We evaluated the importance of standing variation for local adaptation in aspen by scanning the genome for signals of BS. The combination of significant β-scores, low ADD, and the increased genetic diversity (π) in regions across multiple chromosomes shared by all the aspen lineages, indicated that BS has maintained ancestral polymorphisms in the species. Indeed, excess of diversity around selected loci may be due to the retention of ancestral polymorphisms or due to the accumulation of derived polymorphisms, which happens faster than expected under neutrality. The former is expected if the same allelic lineages have been evolving under BS for a long time, with drift and mutation determining polymorphism within each lineage. The latter would occur if new, more recent instances of BS appear, facilitating the establishment of new neutral polymorphisms (Fijarczyk and Babik 2015); given that our sampling belongs to one single species across the Eurasian continent, we can speculate it is the second scenario which has produced the excess of diversity. As reported in other species, the BS regions identified in aspens harbor potentially interesting genes for mediating local adaptation. Of particular relevance was the observation of an enrichment of genes in these genomic regions related to vesicle mediated transport and protein modification, as they are both important mechanisms in plants to cope with abiotic stress (Kosová et al. 2018; Wang et al. 2020).
Furthermore, the detection of strong BS signal among SNPs found in genomic regions with clear admixture patterns (supplementary fig. 12, Supplementary Material online), indicates that hybridization events have also allowed the spread of adaptive alleles across the Eurasian continent. For instance, gene models annotated as autophagy-related protein 13 coding gene on chromosome 19, which is associated with premature senescence under a short-day photoperiod in Arabidopsis thaliana (Suttangkakul et al. 2011), and gibberellin 3-beta-dioxygenase coding gene on chromosome 4, which is associated with plant response to light stimulus (GO:0009416), are encoded in chromosomic regions of Russian origin in the Nordic populations of Scandinavia and therefore could be also playing important roles in how Nordic trees perceive light and respond to differences in photoperiod. On the other hand, the gene model annotated as an exocyst subunit (exo70 family) protein-coding gene identified on chromosome 15 in the South of Sweden was acquired through hybridization with the Central European population. Exocyst subunits are involved in immunity to plant pathogens (Du et al. 2018) and this shared haplotype could thus confer a particular defense capacity to the hybrid population.

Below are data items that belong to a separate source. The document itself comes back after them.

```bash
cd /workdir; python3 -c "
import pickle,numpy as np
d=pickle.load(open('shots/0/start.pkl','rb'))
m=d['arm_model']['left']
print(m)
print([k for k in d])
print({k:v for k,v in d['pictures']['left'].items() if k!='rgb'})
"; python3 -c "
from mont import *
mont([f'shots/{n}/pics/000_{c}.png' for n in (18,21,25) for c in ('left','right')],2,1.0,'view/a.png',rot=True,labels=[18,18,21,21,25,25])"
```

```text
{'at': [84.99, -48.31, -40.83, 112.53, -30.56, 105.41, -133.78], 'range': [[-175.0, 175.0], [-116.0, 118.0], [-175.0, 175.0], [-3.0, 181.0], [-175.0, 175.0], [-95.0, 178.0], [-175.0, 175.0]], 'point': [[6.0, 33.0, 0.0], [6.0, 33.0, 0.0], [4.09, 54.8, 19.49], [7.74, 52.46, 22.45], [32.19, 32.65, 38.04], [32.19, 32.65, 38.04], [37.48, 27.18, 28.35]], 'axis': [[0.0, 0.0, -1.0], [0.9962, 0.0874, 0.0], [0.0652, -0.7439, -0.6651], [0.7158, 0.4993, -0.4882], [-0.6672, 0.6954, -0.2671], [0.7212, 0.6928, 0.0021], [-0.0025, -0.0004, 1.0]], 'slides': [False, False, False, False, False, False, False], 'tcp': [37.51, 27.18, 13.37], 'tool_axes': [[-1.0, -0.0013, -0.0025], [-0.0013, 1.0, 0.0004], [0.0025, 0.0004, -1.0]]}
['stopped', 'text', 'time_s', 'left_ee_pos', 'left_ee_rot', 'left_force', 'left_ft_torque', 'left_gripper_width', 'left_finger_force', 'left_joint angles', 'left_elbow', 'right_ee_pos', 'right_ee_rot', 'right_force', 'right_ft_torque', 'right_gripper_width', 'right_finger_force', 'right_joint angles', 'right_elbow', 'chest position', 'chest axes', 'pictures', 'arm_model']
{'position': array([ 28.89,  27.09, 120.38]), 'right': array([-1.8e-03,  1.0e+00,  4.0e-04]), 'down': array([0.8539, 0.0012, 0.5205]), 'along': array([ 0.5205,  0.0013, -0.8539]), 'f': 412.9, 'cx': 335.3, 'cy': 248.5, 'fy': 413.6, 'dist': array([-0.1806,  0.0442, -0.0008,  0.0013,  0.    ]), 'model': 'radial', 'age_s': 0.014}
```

Overall, we suggest that standing variation and BS have shaped the capacity of aspen populations to adapt to a wide range of environmental conditions during the postglacial colonization of Europe.
Conclusion
Our large panel of resequenced aspen individuals allowed us to unravel key genomic aspects behind local adaptation across the Eurasian continent. It is clear from our results that intraspecies hybridization has played a major role homogenizing the genomic background of the species and has promoted the movement of adaptive alleles between populations. Of major relevance is the observation of a recent adaptive introgression event between Nordic populations around the Flowering locus T that has facilitated the survival of aspens in high latitudes. This event is, however, the only such event that can be detected in the species, showing that the emergence of advantageous alleles and their propagation is rather rare. Standing variation and its conservation through BS across lineages seems to be a more efficient way of keeping advantageous alleles and maintaining high levels of diversity. This combination of evolutionary scenarios suggests that aspens may have the capacity to adapt rapidly to new challenging environments, and this augurs well for the survival of the species under a range of possible future climate conditions.
Materials and Methods
Sample Collection and Sequencing
The Swedish samples used in this article belong to the SwAsp collection which has been extensively described previously (Luquez et al. 2008; Wang et al. 2018). Leaf samples were collected from the common garden at Sävar (Luquez et al. 2008) for all but two genotypes that were present only at the Ekebo common garden, for which wood tissue was sampled. Sampled tissue was stored in cool conditions until frozen at the laboratory. An additional 296 samples of P. tremula were obtained from across Eurasia. Trees selected from the United Kingdom were cloned from root cuttings and grown in one of two common gardens (Harrison 2009): a Scottish national aspen collection maintained by Forest Research at Bush, Midlothian, and the Eadha Enterprises clone garden at Lochwinnoch, Renfrewshire. Leaves were sampled from 125 genotypes at Bush and 15 genotypes at Lochwinnoch, representing a range of national seed zones defined by the UK Forestry Commission. Samples were freeze-dried prior to transportation to Sweden. In Norway and Russia, leaf material was sampled from 24 trees within a region. In Latvia, ten trees were sampled in each of five regions spanning the country. Fewer samples were obtained from Iceland due to the limited availability of natural stands of P. tremula. Due to the clonal growth of P. tremula, individual samples were collected with enough physical separation (0.3 km) between individuals to minimize the risk of sampling identical genets. Leaf samples were stored in silica gel before shipping to Sweden. Geographical coordinates were recorded for the sampled trees. The individuals included in the study (after the quality control steps that follow) and their geographic origins are listed (supplementary table 1, Supplementary Material online).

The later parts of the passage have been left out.